Elena laughed and it surprised her, the cleanness of it, the way it arrived without guilt, the way her body remembered how to do it even now, even in the middle of all of this. She sat with the laughter for a moment and let it be what it was.
Then Jade's smile softened at the edges.
Promise me something, she said.
Depends what it is.
Promise me you'll pay attention, Jade's voice was light but her eyes were serious. Inside that place. Just keep your eyes open, notice things and if something feels wrong trust that feeling. Don't stay because the compensation is huge.
Elena held her gaze, I promise.
Jade nodded and seemed to accept that.
They sat for a while longer, finishing their drinks, letting the afternoon ease around them. Otto came to collect their empty cups and asked if they wanted anything else and they both said no and he nodded and moved on. The chalkboard above the counter had a new special some kind of spiced winter latte with a name Elena couldn't fully read from the table. The wobbly leg wobbled, the bell above the door rang as people came and went.
It was Jade who broke the quiet, eventually.
Not with the words Elena expected, not more worries about the clinic or more gentle arguments against going. Something else crossed Jade's face, a different kind of calculation. She set her empty cup down and looked at the table and Elena watched the shift happen in real time, the way a person's expression changes when a thought that has been sitting in the background steps forward and announces itself.
El, Jade said slowly, when you go, she stopped, looking bothered
Yes? Elena cuts in
Jade looked up, I can't pay the rent on my own.
The sentence landed on the table between them like a stone.
Elena stared at her.
Jade! She finally tried to speak
No, it's... I'm not saying it to make you feel guilty, Jade shook her head quickly. I mean I am a little bit, but that's not the main point, she almost smiled, the main point is that I genuinely don't know what I'm going to do.
They looked at each other across the table.
Two women at the edge of two different cliffs, looking down at two different drops, each one trying to figure out how to land without breaking.
We'll figure it out, Elena said, she said it the way she always said things she wasn't entirely sure of with enough conviction to make it feel like fact. Before I leave we'll figure something out.

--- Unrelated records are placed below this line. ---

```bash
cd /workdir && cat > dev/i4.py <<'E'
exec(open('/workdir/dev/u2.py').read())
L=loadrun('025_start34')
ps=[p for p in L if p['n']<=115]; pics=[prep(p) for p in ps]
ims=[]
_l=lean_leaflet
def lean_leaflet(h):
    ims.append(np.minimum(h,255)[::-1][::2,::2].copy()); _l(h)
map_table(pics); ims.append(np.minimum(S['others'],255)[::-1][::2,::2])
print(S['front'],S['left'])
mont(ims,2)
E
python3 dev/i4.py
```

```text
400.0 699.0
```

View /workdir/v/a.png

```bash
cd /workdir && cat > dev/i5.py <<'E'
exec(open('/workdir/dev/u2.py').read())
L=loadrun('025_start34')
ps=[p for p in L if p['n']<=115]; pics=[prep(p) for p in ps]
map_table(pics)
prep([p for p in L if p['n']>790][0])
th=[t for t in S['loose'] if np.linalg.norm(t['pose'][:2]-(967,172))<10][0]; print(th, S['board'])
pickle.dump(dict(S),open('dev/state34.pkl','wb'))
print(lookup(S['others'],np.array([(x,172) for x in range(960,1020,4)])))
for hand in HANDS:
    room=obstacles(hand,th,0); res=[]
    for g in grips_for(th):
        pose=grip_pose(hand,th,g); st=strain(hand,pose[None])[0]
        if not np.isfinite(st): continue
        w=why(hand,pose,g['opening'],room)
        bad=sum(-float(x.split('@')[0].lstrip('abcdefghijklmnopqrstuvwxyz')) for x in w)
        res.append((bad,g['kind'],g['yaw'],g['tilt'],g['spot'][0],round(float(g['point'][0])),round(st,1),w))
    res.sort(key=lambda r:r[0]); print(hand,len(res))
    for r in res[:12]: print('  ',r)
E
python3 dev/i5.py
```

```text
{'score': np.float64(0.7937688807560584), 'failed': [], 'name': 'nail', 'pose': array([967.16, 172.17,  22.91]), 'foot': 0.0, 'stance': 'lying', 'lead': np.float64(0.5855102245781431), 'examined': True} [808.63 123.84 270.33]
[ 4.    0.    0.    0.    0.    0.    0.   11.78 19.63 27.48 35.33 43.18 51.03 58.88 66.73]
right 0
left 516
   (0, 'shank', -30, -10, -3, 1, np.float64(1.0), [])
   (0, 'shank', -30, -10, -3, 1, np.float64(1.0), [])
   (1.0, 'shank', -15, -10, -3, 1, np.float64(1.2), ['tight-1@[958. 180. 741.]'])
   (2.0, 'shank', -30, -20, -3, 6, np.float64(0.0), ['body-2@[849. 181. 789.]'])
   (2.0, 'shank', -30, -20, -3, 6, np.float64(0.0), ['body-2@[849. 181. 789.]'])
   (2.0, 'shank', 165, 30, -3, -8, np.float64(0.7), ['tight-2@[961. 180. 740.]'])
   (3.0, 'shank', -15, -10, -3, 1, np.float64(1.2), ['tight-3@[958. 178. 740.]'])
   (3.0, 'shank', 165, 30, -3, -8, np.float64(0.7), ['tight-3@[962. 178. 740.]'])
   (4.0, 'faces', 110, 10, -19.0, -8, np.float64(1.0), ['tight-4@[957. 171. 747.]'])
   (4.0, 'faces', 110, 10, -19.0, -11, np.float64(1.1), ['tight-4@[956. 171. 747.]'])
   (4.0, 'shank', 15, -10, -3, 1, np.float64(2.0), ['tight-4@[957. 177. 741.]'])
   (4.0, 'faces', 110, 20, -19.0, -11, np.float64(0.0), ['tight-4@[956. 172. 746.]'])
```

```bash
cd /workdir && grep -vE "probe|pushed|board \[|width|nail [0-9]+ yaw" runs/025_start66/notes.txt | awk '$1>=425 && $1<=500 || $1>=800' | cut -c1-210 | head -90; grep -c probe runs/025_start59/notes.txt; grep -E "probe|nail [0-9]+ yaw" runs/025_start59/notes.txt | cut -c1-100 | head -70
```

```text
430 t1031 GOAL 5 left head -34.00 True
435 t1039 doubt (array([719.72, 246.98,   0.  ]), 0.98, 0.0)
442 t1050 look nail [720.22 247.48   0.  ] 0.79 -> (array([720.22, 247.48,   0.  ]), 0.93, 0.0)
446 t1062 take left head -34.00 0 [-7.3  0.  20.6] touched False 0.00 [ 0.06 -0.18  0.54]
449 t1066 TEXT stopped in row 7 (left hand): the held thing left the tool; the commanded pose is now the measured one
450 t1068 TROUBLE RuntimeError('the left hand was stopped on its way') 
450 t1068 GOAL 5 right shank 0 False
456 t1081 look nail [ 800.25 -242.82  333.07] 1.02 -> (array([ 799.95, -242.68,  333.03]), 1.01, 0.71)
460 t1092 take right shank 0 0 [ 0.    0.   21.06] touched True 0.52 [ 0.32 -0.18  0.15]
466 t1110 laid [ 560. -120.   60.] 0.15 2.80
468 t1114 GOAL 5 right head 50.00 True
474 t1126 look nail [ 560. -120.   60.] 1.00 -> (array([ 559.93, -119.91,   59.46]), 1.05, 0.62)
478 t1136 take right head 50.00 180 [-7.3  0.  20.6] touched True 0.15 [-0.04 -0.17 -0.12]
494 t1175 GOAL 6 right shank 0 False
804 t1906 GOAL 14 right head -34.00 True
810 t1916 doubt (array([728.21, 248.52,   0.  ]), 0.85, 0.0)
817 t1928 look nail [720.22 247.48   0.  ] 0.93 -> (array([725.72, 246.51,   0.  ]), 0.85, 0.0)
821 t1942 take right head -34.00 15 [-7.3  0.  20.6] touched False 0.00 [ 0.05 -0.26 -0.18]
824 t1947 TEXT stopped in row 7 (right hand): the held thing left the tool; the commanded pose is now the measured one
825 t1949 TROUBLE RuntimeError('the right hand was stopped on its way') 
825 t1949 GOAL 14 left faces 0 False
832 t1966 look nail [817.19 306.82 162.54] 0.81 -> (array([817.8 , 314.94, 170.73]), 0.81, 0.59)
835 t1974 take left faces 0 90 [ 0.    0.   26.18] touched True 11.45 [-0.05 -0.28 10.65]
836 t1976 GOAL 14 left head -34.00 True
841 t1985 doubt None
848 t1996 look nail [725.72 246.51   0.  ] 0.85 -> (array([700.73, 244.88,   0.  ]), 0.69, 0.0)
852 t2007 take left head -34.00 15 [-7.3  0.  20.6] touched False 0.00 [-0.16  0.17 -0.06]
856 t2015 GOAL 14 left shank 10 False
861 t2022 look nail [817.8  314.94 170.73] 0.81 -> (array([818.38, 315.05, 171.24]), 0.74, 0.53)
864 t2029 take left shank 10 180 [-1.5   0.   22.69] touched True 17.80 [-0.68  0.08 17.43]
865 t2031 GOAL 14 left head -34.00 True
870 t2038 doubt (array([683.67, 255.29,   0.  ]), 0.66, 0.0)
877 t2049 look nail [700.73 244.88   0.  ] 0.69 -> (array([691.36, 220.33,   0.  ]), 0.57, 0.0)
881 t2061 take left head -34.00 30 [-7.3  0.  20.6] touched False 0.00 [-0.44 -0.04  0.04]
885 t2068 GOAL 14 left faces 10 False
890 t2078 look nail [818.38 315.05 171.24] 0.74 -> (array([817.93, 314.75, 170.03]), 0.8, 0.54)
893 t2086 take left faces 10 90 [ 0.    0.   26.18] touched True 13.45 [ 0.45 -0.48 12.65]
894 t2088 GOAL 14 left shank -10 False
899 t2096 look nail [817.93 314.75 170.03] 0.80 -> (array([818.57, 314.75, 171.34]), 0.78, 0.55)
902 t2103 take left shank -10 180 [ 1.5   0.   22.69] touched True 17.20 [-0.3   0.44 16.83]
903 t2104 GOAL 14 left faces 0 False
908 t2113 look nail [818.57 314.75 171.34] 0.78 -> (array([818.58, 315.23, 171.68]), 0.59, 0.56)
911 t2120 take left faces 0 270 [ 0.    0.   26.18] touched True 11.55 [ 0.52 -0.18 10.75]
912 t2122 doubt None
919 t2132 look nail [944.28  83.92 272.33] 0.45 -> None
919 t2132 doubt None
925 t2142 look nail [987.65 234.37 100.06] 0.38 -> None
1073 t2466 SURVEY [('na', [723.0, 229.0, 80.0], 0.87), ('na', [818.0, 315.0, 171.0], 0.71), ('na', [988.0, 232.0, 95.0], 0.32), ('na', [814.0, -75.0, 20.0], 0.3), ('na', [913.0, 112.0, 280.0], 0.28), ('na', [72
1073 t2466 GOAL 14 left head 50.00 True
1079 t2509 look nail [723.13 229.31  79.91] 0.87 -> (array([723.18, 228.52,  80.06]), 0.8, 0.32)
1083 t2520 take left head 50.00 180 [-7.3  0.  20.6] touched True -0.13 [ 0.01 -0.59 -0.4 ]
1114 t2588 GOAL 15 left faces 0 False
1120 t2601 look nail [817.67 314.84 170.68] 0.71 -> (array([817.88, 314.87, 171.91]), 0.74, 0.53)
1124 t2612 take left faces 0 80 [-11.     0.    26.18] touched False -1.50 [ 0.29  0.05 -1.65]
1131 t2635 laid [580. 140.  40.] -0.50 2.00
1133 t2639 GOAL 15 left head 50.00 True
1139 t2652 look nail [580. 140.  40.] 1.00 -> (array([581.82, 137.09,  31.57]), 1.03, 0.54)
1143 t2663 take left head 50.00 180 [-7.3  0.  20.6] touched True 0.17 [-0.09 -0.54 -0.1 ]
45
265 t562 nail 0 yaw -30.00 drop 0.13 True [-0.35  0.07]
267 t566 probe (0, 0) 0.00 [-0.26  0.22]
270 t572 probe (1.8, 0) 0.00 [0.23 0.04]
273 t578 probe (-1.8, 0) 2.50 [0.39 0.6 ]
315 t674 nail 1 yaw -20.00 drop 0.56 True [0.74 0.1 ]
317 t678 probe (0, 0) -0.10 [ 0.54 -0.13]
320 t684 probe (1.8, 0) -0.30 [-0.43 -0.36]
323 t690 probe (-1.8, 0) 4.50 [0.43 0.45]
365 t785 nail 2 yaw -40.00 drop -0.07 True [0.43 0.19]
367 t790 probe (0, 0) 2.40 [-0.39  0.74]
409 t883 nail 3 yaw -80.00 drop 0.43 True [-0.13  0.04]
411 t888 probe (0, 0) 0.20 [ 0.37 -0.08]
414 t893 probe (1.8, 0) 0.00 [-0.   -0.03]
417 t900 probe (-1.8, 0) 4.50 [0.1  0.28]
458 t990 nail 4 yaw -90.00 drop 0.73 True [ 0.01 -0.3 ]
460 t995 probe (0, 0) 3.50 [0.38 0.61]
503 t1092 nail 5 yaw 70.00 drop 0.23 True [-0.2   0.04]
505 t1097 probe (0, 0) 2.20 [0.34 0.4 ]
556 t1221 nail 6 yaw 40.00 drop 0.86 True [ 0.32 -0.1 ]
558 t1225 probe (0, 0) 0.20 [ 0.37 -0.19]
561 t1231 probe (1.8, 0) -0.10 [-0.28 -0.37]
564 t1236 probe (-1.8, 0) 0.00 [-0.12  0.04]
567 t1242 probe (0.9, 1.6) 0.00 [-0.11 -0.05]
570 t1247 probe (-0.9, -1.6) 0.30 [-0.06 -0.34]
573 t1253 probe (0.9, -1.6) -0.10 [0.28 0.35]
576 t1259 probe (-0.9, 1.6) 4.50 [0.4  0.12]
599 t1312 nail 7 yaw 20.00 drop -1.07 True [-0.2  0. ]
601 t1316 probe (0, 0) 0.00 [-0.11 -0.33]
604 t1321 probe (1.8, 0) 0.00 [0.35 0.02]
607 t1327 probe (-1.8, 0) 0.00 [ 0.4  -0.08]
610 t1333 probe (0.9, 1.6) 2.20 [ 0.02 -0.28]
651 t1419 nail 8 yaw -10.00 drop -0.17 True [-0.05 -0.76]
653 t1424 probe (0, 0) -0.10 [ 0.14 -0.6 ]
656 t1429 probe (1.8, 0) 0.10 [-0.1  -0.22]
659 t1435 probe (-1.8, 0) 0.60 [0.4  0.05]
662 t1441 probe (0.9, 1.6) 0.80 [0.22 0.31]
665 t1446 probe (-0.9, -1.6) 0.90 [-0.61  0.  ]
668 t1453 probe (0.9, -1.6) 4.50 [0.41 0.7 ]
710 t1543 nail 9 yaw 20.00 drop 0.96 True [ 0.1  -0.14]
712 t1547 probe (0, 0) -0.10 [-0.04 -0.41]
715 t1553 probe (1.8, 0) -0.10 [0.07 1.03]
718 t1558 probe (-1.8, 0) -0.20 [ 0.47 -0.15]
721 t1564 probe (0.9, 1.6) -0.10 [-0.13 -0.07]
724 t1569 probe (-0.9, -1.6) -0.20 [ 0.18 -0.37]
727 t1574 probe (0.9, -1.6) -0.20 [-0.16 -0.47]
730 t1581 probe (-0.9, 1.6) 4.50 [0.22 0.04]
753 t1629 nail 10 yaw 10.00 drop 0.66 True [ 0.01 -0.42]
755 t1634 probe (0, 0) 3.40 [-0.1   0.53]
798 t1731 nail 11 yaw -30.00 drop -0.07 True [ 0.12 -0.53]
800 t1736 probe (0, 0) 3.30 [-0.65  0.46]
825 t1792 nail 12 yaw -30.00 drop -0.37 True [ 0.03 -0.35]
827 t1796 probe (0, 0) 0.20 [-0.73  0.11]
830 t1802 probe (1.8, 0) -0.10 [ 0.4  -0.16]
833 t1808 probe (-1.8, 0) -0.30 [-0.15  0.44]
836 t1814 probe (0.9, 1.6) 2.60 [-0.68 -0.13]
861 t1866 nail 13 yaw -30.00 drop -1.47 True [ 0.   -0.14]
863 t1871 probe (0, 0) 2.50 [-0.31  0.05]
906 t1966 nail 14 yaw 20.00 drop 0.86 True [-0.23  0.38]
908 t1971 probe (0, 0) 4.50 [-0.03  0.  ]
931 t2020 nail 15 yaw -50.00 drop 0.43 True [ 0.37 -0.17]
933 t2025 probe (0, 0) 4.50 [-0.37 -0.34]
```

Jade nodded but the worry stayed in her eyes, quiet and persistent, like a pilot light that wouldn't go out.
Outside the window the afternoon had deepened, the light going the particular amber of a New York November late afternoon, golden and running out fast. They would need to leave soon, there was packing to do, decisions to finalize, a suitcase to fill with enough of Elena's life to last nine months.
She hadn't let herself think about it in those terms until just now.
Nine months away from this café, from Otto getting her name wrong on the cup and Jade's terrible-excellent ideas, the wobbly table leg and everything small and familiar.
She picked up her coat from the back of the chair and put it on.
Come on, she said softly, let's go figure it out.